PNs is an aggressive multicellular tumor that can cause disease and may turn into sarcoma.
previous studies have shown that treating Nf1fl/fl mice with a variety of tyrosine kinase inhibitors, cabozantinib, leads to a decrease in PN size and number, as well as differences in kinase regulation in cell lineages that drive PN growth.
Cabotinib reduces the PN tumor burden in NF1 mutant mice In light of these findings, the Neurofibromatosis Clinical Trial Alliance conducted a multi-center Phase 2 clinical trial (NCT02101736) for adolescent and adult NF1 and non-removable, reactive or symptomatic PNs to assess Cabotinib's safety, efficacy, and biological activity.
results showed that the main outcome of the trial was that more than 25 percent of patients achieved partial remission after 12 courses of treatment (PR, reduced body volume ≥20 percent) of the target lesions assessed by magnetic resonance imaging (MRI).
secondary outcomes of the trial include adverse events (AEs), patient reports assessing pain and quality of life (QOL), pharmaconomics (PK), and levels of circulating endodermic cells and cytokines.
clinical trial flowchart reached partial remission (PR) in 8 (42%) of the 19 assessable participants.
change in tumor volume was 15.2% (ranging from +2.2% to -36.9%), and there was no exacerbation of the disease during treatment.
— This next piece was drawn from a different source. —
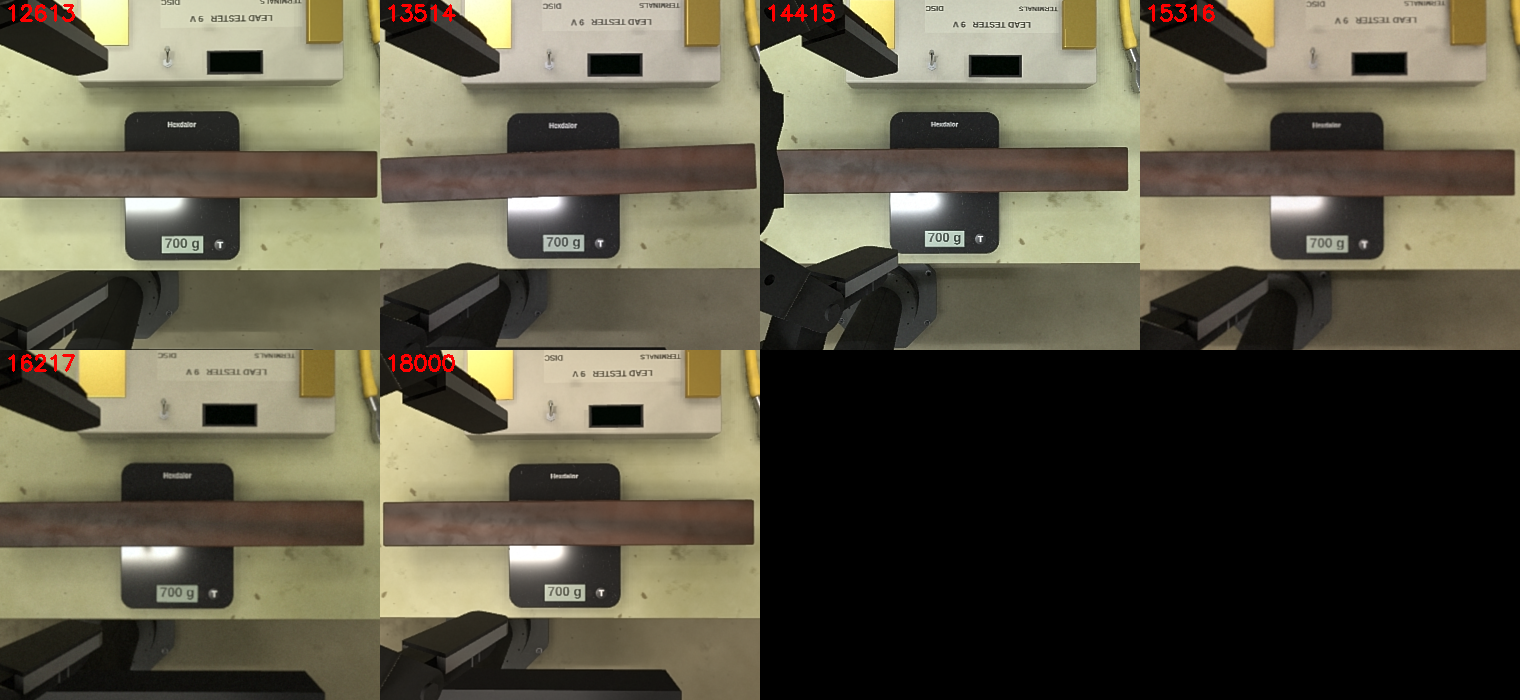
further studies showed that nine of the patients needed to reduce the dose of the drug or discontinue treatment due to adverse events, such as gastrointestinal toxicity, hypothyroidation, fatigue and PPA (palmar plantar erythrodysesthesia).
11 level 3 adverse events occurred in 8 patients.
found that the intensity of tumor pain and pain interference in daily life decreased significantly in PR patients, but overall QOL scores did not change.
patients' reactions to cabotinib, the results showed that cabotinib was active in NF1-related PNs, which can lead to reduced tumor volume and improved pain in patients.